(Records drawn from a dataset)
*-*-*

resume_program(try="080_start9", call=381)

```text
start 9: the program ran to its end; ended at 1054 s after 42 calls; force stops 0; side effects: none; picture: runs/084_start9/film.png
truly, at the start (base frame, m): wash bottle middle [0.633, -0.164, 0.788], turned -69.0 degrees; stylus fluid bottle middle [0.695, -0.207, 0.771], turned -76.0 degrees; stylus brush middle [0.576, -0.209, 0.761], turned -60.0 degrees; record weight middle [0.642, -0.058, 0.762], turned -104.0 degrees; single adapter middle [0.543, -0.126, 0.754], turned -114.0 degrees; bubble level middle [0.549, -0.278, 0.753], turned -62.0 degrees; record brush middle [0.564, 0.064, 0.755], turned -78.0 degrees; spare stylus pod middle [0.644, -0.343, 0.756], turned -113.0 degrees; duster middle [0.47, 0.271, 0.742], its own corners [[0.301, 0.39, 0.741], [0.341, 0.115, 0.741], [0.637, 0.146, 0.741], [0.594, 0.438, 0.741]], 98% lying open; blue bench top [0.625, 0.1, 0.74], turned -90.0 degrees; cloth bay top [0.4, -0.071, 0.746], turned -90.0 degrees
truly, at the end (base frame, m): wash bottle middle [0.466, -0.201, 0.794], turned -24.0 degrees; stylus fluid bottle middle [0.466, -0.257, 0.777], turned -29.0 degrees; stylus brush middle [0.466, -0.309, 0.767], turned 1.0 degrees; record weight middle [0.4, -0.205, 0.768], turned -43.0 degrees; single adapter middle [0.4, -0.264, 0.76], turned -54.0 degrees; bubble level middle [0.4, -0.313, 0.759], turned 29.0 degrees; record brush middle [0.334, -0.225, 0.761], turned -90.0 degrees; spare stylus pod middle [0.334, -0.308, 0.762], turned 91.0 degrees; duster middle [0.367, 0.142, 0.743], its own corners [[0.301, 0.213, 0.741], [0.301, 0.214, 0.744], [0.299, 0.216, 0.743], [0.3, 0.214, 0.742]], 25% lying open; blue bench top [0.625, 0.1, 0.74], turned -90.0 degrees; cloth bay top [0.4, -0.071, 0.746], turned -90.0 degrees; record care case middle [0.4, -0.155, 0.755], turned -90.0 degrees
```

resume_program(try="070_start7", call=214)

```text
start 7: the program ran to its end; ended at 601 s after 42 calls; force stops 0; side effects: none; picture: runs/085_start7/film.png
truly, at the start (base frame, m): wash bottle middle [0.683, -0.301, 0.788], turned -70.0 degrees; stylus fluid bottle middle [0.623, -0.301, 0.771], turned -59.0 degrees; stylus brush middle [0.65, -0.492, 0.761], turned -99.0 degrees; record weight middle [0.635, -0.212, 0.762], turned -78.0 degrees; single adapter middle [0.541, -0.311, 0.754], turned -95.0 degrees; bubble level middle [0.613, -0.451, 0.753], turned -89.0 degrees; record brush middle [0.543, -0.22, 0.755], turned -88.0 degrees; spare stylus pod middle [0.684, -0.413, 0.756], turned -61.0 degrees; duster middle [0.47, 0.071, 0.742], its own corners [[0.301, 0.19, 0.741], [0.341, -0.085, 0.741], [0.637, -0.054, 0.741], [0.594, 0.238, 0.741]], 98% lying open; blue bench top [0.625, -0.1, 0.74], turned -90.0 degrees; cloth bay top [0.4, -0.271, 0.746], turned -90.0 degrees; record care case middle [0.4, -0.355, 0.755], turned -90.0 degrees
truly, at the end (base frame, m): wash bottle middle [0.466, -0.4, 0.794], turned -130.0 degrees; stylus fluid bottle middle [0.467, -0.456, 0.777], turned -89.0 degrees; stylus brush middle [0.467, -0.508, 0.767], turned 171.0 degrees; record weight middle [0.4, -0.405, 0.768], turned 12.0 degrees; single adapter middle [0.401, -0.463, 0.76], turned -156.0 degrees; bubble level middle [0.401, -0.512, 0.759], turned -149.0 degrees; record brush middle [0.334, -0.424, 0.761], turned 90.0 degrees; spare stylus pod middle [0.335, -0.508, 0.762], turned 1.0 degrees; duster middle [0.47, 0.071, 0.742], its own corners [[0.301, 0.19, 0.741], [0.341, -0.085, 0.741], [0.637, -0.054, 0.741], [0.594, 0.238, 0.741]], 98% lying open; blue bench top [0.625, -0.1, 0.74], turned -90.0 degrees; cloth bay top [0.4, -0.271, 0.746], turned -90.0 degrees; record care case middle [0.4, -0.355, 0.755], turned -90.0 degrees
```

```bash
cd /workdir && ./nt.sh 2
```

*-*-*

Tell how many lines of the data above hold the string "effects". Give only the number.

2